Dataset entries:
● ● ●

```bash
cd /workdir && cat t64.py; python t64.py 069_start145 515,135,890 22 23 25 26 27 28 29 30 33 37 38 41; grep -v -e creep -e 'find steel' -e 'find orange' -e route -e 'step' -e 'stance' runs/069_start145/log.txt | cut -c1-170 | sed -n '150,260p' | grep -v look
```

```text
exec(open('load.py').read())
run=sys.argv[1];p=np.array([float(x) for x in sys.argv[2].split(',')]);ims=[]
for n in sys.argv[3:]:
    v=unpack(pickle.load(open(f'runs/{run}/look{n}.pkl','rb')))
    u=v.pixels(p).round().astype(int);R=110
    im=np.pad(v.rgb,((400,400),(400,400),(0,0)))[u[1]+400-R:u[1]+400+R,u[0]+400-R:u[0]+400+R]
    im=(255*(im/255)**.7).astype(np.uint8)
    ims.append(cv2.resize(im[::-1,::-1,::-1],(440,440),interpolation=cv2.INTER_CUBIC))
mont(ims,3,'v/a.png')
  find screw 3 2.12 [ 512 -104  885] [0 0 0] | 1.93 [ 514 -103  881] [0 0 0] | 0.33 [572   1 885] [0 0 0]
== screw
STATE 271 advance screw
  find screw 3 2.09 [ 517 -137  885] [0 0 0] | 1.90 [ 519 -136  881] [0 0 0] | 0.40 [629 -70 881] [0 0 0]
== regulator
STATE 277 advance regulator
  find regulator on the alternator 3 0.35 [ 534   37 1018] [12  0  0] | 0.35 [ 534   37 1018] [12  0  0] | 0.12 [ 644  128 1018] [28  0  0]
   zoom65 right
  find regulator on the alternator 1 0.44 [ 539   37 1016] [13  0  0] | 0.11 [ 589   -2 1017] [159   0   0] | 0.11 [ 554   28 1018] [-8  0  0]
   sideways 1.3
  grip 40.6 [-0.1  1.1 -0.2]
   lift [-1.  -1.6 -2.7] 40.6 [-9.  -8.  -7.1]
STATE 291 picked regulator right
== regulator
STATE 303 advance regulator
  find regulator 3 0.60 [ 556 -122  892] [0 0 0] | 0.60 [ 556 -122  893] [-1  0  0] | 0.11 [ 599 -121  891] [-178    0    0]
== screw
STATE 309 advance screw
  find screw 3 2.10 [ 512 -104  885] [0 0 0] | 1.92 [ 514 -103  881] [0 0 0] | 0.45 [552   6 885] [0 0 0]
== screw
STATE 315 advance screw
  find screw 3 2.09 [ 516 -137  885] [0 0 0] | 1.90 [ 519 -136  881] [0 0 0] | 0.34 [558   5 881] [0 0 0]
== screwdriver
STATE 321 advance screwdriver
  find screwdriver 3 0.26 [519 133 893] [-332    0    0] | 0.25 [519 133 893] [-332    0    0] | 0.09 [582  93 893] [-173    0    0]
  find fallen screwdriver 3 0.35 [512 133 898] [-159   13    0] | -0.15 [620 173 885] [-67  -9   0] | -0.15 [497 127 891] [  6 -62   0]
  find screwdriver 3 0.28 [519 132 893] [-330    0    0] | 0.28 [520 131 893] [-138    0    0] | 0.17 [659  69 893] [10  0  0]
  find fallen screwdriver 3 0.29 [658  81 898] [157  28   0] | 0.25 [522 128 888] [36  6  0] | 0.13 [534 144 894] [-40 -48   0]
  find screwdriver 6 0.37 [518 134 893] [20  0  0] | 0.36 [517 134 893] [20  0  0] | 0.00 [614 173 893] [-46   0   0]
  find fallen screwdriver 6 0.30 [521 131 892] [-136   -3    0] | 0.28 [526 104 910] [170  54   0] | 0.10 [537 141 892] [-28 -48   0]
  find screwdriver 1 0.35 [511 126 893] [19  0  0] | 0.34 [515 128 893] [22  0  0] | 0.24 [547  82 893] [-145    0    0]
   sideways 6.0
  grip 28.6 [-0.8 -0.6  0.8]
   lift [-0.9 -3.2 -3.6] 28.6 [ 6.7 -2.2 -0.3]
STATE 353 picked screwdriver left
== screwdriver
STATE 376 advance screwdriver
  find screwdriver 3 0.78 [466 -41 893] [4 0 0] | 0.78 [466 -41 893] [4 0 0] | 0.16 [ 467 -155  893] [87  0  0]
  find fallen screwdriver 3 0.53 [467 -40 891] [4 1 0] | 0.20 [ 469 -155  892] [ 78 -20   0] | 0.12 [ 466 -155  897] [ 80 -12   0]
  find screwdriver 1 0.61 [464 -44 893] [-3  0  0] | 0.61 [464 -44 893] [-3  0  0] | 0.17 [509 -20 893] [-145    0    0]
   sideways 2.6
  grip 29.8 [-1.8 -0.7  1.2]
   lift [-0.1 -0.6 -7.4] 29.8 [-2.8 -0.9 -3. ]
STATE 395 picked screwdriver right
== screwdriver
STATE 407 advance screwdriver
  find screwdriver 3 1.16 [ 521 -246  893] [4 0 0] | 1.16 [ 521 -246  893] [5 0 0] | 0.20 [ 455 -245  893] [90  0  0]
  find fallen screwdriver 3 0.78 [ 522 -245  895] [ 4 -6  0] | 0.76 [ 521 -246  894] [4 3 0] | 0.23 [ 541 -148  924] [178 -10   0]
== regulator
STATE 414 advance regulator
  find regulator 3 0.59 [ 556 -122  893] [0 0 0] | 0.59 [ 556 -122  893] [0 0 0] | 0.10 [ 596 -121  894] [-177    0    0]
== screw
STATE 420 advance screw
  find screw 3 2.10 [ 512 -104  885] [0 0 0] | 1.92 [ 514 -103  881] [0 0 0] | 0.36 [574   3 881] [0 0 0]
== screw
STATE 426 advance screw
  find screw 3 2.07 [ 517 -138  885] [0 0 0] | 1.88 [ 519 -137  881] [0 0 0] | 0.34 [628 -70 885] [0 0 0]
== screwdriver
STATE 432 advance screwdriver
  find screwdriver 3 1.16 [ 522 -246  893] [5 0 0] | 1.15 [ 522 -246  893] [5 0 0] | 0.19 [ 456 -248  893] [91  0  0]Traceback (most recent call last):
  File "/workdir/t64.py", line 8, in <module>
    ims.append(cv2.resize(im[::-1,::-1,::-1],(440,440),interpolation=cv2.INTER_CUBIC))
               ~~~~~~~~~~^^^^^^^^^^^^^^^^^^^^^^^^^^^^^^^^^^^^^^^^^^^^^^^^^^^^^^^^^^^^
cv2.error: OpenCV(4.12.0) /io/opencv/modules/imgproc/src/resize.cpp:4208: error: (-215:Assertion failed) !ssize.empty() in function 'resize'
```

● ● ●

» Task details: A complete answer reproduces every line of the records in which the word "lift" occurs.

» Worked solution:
   lift [-1.  -1.6 -2.7] 40.6 [-9.  -8.  -7.1]
   lift [-0.9 -3.2 -3.6] 28.6 [ 6.7 -2.2 -0.3]
   lift [-0.1 -0.6 -7.4] 29.8 [-2.8 -0.9 -3. ]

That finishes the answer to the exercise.